La malnutrizione infantile è infatti strettamente correlata a quella materna e sono oltre nove milioni le donne e ragazze che soffrono di malnutrizione acuta in gravidanza e durante l’allattamento, con gravi danni per la salute dei neonati, come si può immaginare. Dall’Indice globale della fame del Cesvi emerge, inoltre, che in 27 Paesi i livelli di arresto della crescita sono così alti da avere una rilevanza molto preoccupante per la salute pubblica: la situazione più grave si registra in Burundi, Yemen e Niger, dove circa la metà dei nati subisce un ritardo nel normale sviluppo a causa della malnutrizione. Altro che fame zero, l’obiettivo dell’Onu da realizzare entro il 2030. Questo mondo infame preferisce le guerre nazionaliste. E intanto in Somalia, Niger, Nigeria, Ciad e Sierra Leone un bambino su dieci non supera i cinque anni di vita.
E in Italia? Siamo davvero ovunque così fortunati? Le divisioni tra Sud e Nord si fanno sempre più marcate. La fame per i bambini esiste anche in certe periferie del Meridione.

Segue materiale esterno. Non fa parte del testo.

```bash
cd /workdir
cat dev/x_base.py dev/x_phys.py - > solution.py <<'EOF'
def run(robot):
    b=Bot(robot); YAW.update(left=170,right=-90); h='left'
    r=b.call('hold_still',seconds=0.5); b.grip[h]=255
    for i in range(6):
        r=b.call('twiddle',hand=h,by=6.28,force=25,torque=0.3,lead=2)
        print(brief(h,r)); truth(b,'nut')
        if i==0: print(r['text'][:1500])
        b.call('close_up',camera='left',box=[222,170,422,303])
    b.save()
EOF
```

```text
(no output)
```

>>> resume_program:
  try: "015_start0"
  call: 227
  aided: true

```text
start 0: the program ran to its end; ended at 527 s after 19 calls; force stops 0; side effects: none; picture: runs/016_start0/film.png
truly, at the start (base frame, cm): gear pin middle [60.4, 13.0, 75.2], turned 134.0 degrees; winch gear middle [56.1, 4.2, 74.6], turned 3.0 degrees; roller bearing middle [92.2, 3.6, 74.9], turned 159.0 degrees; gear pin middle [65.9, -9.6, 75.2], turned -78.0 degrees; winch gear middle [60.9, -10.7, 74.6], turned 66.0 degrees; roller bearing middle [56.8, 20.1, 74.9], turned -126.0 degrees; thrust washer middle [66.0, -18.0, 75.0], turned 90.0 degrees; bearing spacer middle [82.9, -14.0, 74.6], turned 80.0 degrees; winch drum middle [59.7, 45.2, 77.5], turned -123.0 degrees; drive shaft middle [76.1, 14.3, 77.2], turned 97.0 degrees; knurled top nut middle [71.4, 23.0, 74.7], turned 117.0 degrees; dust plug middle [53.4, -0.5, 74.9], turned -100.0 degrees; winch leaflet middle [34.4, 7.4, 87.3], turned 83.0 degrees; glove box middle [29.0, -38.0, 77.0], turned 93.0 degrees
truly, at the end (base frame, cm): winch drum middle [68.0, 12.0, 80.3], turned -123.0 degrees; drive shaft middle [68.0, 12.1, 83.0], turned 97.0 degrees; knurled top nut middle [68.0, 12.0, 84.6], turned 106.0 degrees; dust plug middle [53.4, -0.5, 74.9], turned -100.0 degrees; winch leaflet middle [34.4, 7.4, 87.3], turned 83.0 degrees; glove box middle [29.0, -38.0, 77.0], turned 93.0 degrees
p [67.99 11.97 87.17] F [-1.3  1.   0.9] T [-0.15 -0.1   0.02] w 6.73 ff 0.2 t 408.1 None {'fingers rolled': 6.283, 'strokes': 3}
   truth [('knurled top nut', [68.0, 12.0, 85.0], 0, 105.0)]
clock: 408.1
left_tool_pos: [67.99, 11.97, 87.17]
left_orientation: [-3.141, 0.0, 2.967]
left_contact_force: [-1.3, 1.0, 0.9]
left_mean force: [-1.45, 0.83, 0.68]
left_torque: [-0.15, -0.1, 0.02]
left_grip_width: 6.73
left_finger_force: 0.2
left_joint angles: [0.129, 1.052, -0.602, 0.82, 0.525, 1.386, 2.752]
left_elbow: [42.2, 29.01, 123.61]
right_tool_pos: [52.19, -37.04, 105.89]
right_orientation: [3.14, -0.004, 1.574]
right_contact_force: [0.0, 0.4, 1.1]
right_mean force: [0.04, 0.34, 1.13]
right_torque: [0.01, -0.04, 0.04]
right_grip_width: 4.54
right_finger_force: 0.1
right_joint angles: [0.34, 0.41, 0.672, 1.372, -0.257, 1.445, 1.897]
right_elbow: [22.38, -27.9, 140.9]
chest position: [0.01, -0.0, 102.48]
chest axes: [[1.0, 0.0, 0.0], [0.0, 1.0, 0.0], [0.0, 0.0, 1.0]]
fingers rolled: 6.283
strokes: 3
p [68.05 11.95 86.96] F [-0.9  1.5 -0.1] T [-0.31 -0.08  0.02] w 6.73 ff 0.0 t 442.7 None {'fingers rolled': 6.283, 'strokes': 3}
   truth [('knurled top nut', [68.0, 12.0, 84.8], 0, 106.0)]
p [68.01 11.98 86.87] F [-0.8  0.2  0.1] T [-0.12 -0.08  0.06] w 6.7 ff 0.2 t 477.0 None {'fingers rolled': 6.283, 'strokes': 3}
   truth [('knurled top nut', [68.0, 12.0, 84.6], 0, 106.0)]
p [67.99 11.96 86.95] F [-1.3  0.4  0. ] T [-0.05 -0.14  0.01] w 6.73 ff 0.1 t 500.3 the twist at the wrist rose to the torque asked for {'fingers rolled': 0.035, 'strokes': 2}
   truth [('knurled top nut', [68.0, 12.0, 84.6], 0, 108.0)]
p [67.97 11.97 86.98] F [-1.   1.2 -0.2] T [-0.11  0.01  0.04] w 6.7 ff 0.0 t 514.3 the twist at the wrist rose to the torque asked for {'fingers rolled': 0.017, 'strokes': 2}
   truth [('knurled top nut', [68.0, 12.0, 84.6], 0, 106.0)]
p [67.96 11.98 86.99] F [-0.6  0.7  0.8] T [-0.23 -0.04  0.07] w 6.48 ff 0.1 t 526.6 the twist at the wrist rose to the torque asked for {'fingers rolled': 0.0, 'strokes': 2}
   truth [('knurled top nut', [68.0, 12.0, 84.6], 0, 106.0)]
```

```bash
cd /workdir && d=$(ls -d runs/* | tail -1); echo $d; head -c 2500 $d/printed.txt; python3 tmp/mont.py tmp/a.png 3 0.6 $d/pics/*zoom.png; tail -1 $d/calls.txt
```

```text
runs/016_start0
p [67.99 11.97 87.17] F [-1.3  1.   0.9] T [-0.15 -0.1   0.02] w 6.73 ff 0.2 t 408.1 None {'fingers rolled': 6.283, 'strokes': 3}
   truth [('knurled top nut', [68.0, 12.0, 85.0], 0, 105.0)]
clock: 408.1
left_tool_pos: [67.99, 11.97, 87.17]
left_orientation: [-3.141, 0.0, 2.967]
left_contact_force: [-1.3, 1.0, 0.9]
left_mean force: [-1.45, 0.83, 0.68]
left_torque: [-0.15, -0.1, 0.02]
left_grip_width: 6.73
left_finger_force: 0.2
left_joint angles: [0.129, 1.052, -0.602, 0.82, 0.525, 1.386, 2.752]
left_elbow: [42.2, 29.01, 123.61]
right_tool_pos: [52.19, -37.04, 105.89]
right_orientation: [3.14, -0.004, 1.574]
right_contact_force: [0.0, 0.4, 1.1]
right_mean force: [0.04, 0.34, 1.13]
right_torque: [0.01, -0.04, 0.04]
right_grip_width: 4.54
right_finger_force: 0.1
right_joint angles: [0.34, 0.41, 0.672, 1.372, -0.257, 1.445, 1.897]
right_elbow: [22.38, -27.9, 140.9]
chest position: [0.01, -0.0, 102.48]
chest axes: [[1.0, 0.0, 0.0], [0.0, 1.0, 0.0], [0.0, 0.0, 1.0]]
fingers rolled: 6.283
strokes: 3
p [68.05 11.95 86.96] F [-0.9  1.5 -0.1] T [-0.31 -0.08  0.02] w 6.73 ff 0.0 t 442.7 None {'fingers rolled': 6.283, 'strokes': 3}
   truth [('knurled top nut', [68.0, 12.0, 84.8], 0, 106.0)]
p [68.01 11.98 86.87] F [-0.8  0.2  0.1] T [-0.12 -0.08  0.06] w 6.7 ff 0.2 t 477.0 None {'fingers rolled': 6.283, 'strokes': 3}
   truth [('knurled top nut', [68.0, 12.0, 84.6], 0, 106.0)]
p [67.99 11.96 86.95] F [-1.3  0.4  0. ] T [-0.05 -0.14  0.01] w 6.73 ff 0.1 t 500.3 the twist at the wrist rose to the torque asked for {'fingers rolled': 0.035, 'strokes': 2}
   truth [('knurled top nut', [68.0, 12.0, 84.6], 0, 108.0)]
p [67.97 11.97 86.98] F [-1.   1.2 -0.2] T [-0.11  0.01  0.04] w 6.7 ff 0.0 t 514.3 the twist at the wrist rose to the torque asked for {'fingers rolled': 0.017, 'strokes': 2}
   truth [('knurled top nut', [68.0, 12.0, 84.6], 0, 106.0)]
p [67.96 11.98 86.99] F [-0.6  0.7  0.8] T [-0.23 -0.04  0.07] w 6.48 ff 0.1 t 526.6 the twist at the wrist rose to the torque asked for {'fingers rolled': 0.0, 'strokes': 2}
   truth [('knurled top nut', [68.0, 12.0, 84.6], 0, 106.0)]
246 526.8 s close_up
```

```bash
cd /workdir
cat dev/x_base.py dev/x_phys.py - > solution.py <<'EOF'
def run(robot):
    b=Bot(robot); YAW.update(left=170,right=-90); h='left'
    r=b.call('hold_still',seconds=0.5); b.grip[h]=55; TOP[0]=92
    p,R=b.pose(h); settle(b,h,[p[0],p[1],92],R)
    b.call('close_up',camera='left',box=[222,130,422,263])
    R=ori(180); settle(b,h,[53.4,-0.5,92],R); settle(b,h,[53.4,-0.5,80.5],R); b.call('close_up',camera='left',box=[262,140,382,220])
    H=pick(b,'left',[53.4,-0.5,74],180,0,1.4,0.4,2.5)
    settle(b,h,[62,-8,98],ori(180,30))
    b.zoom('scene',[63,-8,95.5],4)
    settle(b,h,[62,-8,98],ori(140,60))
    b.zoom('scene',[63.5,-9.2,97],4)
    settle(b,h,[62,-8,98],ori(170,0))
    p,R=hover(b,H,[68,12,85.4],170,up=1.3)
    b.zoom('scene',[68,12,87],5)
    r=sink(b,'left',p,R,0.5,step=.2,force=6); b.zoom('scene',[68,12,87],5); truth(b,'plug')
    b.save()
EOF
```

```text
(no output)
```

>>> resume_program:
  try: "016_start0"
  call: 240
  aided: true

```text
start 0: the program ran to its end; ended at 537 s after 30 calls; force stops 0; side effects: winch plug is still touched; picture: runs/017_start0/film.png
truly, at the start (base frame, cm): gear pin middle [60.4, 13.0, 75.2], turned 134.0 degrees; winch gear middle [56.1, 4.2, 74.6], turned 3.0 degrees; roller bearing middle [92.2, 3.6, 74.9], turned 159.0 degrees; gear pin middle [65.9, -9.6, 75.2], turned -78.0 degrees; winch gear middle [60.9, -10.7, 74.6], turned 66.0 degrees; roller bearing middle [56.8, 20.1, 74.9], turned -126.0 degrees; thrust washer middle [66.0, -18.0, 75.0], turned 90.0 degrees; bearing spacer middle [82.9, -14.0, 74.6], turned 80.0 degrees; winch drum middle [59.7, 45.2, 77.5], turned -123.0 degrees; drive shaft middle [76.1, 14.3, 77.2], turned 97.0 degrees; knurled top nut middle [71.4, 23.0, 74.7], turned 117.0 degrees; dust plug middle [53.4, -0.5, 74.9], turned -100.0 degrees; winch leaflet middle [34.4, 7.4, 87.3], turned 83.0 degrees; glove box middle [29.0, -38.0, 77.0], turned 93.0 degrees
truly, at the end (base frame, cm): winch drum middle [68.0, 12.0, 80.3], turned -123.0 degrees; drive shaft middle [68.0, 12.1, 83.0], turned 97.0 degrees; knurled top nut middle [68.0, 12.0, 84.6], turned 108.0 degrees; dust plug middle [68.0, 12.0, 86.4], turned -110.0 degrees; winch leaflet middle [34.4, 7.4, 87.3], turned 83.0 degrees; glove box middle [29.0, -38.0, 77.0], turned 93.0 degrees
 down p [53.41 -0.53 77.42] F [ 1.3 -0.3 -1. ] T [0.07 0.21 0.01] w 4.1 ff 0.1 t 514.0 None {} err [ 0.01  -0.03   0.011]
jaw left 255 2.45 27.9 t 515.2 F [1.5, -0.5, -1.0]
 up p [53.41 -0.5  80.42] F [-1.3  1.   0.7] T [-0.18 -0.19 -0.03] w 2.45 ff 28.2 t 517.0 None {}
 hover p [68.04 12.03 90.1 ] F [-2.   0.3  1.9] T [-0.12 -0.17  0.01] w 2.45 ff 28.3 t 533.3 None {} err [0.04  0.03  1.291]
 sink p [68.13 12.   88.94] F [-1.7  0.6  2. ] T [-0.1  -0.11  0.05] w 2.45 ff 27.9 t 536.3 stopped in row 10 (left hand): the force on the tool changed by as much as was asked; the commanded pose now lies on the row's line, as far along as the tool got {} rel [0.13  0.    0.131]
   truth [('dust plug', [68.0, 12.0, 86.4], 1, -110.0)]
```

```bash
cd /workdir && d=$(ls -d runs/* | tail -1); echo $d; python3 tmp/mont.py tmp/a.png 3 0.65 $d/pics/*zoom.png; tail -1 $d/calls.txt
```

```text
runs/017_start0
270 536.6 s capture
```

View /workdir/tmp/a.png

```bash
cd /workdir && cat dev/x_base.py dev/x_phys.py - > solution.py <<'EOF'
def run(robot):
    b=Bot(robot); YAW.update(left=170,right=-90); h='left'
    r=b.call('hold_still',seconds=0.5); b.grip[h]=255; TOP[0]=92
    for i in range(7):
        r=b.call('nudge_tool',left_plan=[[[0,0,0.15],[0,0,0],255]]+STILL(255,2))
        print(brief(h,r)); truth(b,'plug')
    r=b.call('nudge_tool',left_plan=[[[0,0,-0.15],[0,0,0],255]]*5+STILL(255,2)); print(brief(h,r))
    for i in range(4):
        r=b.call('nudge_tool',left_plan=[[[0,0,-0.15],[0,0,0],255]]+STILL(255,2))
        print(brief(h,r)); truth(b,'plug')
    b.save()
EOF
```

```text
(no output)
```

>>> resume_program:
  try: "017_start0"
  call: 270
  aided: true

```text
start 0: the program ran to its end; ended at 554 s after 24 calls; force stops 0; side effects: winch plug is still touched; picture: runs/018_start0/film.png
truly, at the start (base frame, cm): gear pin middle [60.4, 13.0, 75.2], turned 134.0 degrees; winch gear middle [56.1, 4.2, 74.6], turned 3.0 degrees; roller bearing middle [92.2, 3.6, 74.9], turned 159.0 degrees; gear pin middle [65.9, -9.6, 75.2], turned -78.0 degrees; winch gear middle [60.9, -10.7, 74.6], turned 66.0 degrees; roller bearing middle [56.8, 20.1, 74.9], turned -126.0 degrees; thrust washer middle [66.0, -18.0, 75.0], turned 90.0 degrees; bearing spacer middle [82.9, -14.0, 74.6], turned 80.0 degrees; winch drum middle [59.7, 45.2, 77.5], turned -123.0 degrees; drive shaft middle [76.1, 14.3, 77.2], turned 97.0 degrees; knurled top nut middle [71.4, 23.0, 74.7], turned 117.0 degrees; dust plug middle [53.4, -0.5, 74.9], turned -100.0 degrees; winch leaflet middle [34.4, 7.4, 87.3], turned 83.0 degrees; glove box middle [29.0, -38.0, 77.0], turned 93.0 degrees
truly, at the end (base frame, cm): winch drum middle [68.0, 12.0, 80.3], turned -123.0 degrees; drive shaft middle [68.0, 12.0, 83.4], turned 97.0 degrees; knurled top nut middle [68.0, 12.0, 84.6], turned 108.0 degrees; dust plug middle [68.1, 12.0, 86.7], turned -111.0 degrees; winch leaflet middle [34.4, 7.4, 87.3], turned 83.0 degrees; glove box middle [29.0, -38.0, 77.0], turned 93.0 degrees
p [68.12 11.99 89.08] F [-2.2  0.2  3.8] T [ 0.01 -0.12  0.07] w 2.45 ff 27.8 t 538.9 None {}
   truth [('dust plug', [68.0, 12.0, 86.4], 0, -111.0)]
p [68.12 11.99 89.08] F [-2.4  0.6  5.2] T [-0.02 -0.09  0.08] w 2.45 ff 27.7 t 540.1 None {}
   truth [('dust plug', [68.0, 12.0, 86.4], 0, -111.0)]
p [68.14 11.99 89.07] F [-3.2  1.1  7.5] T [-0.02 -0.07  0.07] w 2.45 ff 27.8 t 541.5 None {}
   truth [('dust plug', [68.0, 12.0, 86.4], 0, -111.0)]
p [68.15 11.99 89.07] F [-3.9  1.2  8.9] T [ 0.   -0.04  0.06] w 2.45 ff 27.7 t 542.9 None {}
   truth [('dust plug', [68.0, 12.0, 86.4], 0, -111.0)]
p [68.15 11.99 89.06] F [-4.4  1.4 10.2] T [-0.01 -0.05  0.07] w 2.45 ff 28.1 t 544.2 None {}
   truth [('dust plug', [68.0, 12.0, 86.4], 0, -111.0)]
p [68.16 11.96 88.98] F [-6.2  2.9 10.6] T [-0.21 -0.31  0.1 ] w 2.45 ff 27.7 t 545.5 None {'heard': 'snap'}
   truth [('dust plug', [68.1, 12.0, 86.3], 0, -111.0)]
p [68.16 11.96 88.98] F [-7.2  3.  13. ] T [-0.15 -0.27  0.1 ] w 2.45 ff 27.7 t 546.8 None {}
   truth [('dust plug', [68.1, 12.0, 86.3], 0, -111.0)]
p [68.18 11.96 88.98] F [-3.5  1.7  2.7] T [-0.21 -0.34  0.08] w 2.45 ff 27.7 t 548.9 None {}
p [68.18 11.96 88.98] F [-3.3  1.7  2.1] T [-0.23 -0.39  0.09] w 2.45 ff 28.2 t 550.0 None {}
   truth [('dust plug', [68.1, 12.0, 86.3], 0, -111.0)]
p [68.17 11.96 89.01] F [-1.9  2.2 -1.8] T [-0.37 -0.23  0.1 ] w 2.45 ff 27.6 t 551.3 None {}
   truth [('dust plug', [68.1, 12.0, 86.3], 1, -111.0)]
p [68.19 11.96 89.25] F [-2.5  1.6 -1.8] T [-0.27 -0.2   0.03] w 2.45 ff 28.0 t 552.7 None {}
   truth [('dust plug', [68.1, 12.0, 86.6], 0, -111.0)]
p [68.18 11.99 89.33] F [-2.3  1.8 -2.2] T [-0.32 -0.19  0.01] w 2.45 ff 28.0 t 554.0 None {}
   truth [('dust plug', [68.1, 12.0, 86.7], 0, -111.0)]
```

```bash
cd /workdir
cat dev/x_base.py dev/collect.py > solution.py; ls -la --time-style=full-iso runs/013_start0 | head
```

La migrazione dei bambini affetti da tumore, che dal Mezzogiorno e dalle isole si spostano verso altre regioni per curarsi è del 59,6%. Senza contare le differenze regionali rispetto al numero dei posti letto in terapia intensiva pediatrica. In Sardegna ad esempio si è costretti al ricovero in quelle destinate agli adulti. Si cresce in fretta, se si è malati in Sardegna.